Marielle was sure that her mother's abuse had ended with her own father's cardiac arrest a week after her academic intermission had begun.

And now the same thing was happening at the hands of the girls' father.

After what seemed like hours, the cottage door shut with a final bang, signaling Monsieur Dansereau's leave, and the three girls burst from the wardrobe in an attempt to get to the window. Down on the street below, Marielle, Cecilie, and Amélie watched as Dansereau strode up to a black carriage, his equally opaque cape flapping behind him like a veil of darkness. The sun shifted behind the clouds just a little, casting a long shadow on the ground below their window. Marielle could have sworn that, for just a second, Dansereau's shadow stilled and looked up at her as the real Dansereau reached over to take his top hat from the coachman. But then, the carriage dipped a bit under the weight of the well-built man as he lifted himself into the carriage, causing the horses—who already seemed a bit uneasy—to whine in protest, and the illusion vanished along with Dansereau himself.

Marielle felt Cecilie let out a sigh of relief beside her, but Marielle wasn't as pacified. In fact, there was a fire raging beneath the sinews of her bones that took her back to a decade-old memory of her eight-year-old self watching her own father hold her mother's unconscious body over their water basin.

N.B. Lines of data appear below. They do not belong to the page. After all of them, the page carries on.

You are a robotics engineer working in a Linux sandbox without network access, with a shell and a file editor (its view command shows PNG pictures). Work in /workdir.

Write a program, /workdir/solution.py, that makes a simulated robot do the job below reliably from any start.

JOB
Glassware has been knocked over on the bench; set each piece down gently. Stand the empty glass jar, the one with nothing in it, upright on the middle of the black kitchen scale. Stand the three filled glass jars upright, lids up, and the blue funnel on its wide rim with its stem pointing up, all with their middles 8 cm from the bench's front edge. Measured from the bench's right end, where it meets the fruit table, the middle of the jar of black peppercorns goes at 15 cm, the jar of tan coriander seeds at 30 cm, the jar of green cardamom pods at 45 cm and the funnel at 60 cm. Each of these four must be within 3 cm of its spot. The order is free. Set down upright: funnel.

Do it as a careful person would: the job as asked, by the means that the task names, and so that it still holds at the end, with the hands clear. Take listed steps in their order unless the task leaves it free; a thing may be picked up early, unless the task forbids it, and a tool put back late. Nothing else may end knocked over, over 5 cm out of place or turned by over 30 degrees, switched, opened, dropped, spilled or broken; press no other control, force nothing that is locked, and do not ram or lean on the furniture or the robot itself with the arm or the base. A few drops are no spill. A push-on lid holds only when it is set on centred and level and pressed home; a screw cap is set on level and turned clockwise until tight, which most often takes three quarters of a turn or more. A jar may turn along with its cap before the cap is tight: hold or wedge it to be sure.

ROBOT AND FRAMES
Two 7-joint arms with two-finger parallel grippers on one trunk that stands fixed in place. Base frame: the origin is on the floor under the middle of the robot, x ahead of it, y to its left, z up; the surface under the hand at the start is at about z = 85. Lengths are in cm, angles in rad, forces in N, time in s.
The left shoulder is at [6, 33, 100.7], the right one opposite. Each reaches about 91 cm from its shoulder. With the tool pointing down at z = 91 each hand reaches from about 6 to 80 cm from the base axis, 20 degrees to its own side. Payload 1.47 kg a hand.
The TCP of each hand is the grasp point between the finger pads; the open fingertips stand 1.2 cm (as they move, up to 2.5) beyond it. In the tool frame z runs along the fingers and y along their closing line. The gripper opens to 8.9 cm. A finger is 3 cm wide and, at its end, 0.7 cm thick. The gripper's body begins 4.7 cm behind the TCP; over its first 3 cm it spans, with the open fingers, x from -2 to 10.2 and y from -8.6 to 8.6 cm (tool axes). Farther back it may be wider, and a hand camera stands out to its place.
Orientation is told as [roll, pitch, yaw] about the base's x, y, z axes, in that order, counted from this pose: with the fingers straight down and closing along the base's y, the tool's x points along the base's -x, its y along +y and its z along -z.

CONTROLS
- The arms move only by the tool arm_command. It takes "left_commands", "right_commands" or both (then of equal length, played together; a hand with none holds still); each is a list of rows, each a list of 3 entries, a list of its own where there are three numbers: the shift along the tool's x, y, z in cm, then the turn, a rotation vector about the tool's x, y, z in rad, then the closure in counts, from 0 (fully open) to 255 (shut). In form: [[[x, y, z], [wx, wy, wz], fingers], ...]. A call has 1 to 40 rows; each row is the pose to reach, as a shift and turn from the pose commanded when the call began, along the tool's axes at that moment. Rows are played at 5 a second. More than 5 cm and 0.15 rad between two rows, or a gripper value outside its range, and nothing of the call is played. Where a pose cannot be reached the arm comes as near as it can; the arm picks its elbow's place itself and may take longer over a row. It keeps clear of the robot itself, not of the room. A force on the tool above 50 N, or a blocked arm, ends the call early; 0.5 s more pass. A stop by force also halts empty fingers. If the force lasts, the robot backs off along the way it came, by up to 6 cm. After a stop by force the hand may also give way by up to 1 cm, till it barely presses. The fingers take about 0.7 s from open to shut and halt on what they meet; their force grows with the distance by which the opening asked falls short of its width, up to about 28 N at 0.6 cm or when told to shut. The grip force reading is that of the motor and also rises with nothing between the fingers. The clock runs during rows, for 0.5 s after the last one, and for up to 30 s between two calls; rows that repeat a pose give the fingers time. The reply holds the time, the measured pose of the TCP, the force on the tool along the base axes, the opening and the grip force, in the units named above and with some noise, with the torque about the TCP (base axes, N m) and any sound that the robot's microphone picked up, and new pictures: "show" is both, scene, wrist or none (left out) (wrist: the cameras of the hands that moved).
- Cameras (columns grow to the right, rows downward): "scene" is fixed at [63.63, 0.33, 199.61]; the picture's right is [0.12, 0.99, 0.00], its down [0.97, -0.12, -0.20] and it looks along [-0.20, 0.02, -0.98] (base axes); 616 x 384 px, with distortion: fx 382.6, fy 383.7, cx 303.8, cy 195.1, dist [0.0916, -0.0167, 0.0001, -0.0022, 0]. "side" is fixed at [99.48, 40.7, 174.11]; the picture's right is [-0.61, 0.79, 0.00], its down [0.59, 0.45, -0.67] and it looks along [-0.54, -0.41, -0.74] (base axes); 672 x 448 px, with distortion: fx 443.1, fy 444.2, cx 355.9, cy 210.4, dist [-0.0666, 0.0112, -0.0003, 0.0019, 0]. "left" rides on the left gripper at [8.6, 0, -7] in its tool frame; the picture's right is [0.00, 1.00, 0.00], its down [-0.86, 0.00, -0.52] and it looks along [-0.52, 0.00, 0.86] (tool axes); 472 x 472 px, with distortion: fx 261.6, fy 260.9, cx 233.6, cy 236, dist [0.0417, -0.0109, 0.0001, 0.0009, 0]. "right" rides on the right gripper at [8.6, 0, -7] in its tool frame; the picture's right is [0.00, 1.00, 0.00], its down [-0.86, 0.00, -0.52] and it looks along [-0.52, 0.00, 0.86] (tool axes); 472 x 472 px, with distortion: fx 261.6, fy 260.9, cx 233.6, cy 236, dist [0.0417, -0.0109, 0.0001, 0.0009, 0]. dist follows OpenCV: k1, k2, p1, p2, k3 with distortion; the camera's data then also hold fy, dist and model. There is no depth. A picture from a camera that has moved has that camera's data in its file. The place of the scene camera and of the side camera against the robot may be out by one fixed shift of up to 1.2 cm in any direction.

If it hadn't been for the heart failure he'd suffered after the dinner he demanded Marielle prepare, then...

No, Marielle shook the painful memory away, determined to push away the acid in her veins and focus on the tasks at hand. "Cecilie, go get Amélie cleaned up and ready for her harp lesson. Governess Marion will be here any minute," she told her younger sister, shooing the two younger girls out of the room so that she could get to work on mopping and airing out the wardrobe.

Afterward, Marielle made her way downstairs to tend to their mother's wounds, put her to bed, pick up the shards of glass and porcelain, and set to work on supper. As she chopped onions and peppers in the kitchen, she caught sight of her reflection in the knife she was holding, making her stop and peer a little more closely. At just eighteen years of age, Marielle had seen and done things that most women with her complexion could hardly claim, especially outside of New Orleans.